Reactivada la política ucraniana un expresidente divisa una oportunidad

La unidad nacional, forjada en el crisol de la invasión rusa a gran escala, parece resquebrajarse en Ucrania, a medida que se vislumbran en el horizonte conversaciones de paz impulsadas por la administración Trump. Este cambio de escenario ha reactivado las ambiciones políticas internas, poniendo a prueba la cohesión que caracterizó los primeros tres años de conflicto.

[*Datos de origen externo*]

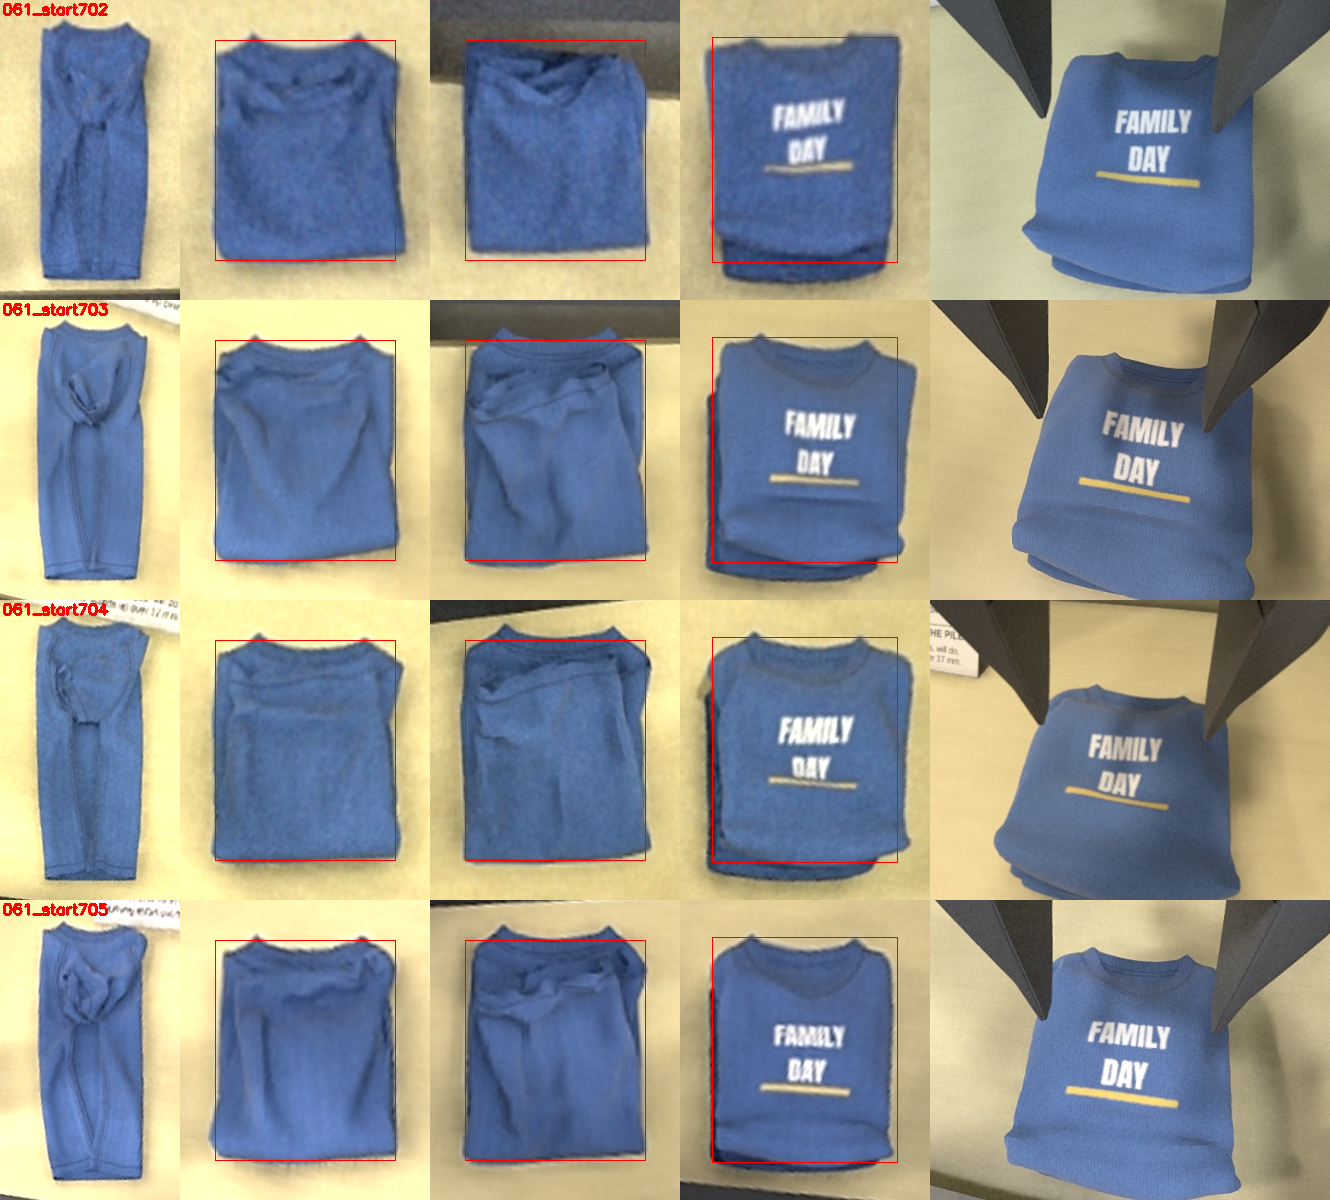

Recordemos que la anexión de Crimea en 2014 y el conflicto en el Donbás marcaron un punto de inflexión en la política ucraniana, exacerbando las divisiones internas que, temporalmente, fueron relegadas a un segundo plano tras la escalada bélica de 2022.

Según la investigación publicada por The New York Times, el apretón de manos entre el Presidente Volodímir Zelenski y su principal rival político, Petro O. Poroshenko, al inicio de la invasión, simbolizó una tregua interna en pro de la defensa nacional. No obstante, la posibilidad de un cese al fuego y futuras elecciones ha desatado nuevamente las tensiones políticas latentes.

Políticos ucranianos están reconfigurando sus estrategias, buscando acercamientos, incluso, con la administración Trump, conocida por su abierta desaprobación hacia Zelenski, pese al reconocimiento internacional que ha recibido por su resistencia ante Rusia. La situación actual recuerda a los turbulentos periodos electorales previos a la guerra, donde las acusaciones cruzadas y las alianzas inestables eran la norma.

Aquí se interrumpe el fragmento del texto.